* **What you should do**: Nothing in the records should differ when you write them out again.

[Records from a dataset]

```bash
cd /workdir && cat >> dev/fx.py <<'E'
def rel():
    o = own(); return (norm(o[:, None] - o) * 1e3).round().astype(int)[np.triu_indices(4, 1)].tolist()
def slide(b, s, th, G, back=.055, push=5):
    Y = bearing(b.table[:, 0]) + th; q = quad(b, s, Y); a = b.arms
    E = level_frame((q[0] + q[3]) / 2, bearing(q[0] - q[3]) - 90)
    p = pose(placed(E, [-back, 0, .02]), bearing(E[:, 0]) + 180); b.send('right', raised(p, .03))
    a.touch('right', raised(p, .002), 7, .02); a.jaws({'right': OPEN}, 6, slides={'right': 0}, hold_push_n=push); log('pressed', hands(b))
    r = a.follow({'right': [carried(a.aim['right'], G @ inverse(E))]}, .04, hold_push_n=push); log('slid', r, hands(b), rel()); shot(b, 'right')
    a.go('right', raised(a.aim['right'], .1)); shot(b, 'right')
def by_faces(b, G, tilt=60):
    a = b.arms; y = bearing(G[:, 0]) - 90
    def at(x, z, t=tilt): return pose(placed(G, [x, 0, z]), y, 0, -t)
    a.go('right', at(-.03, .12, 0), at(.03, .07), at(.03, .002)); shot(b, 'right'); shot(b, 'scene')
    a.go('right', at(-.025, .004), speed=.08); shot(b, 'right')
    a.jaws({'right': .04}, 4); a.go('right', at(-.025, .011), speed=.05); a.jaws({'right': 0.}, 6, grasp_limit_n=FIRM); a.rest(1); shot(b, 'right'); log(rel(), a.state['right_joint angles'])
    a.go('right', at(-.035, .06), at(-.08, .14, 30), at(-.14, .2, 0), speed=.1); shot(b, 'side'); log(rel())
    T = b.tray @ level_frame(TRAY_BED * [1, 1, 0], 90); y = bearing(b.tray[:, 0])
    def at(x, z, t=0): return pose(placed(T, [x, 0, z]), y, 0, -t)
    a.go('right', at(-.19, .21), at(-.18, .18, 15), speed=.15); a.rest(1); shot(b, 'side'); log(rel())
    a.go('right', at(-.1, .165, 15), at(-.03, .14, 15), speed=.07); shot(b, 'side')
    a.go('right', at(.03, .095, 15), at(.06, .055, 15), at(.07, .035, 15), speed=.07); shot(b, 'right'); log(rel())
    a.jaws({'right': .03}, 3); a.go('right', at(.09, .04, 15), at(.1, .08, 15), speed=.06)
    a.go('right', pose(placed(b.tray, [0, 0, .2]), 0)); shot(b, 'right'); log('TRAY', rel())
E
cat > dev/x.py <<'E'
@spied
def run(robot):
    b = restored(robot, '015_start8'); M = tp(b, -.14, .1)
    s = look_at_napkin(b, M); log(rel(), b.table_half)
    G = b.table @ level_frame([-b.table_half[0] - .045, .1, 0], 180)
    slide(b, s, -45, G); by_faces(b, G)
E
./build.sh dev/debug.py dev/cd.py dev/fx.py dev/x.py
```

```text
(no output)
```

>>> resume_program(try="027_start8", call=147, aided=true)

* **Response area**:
```bash
cd /workdir && cat >> dev/fx.py <<'E'
def rel():
    o = own(); return (norm(o[:, None] - o) * 1e3).round().astype(int)[np.triu_indices(4, 1)].tolist()
def slide(b, s, th, G, back=.055, push=5):
    Y = bearing(b.table[:, 0]) + th; q = quad(b, s, Y); a = b.arms
    E = level_frame((q[0] + q[3]) / 2, bearing(q[0] - q[3]) - 90)
    p = pose(placed(E, [-back, 0, .02]), bearing(E[:, 0]) + 180); b.send('right', raised(p, .03))
    a.touch('right', raised(p, .002), 7, .02); a.jaws({'right': OPEN}, 6, slides={'right': 0}, hold_push_n=push); log('pressed', hands(b))
    r = a.follow({'right': [carried(a.aim['right'], G @ inverse(E))]}, .04, hold_push_n=push); log('slid', r, hands(b), rel()); shot(b, 'right')
    a.go('right', raised(a.aim['right'], .1)); shot(b, 'right')
def by_faces(b, G, tilt=60):
    a = b.arms; y = bearing(G[:, 0]) - 90
    def at(x, z, t=tilt): return pose(placed(G, [x, 0, z]), y, 0, -t)
    a.go('right', at(-.03, .12, 0), at(.03, .07), at(.03, .002)); shot(b, 'right'); shot(b, 'scene')
    a.go('right', at(-.025, .004), speed=.08); shot(b, 'right')
    a.jaws({'right': .04}, 4); a.go('right', at(-.025, .011), speed=.05); a.jaws({'right': 0.}, 6, grasp_limit_n=FIRM); a.rest(1); shot(b, 'right'); log(rel(), a.state['right_joint angles'])
    a.go('right', at(-.035, .06), at(-.08, .14, 30), at(-.14, .2, 0), speed=.1); shot(b, 'side'); log(rel())
    T = b.tray @ level_frame(TRAY_BED * [1, 1, 0], 90); y = bearing(b.tray[:, 0])
    def at(x, z, t=0): return pose(placed(T, [x, 0, z]), y, 0, -t)
    a.go('right', at(-.19, .21), at(-.18, .18, 15), speed=.15); a.rest(1); shot(b, 'side'); log(rel())
    a.go('right', at(-.1, .165, 15), at(-.03, .14, 15), speed=.07); shot(b, 'side')
    a.go('right', at(.03, .095, 15), at(.06, .055, 15), at(.07, .035, 15), speed=.07); shot(b, 'right'); log(rel())
    a.jaws({'right': .03}, 3); a.go('right', at(.09, .04, 15), at(.1, .08, 15), speed=.06)
    a.go('right', pose(placed(b.tray, [0, 0, .2]), 0)); shot(b, 'right'); log('TRAY', rel())
E
cat > dev/x.py <<'E'
@spied
def run(robot):
    b = restored(robot, '015_start8'); M = tp(b, -.14, .1)
    s = look_at_napkin(b, M); log(rel(), b.table_half)
    G = b.table @ level_frame([-b.table_half[0] - .045, .1, 0], 180)
    slide(b, s, -45, G); by_faces(b, G)
E
./build.sh dev/debug.py dev/cd.py dev/fx.py dev/x.py
```

```text
(no output)
```

>>> resume_program(try="027_start8", call=147, aided=true)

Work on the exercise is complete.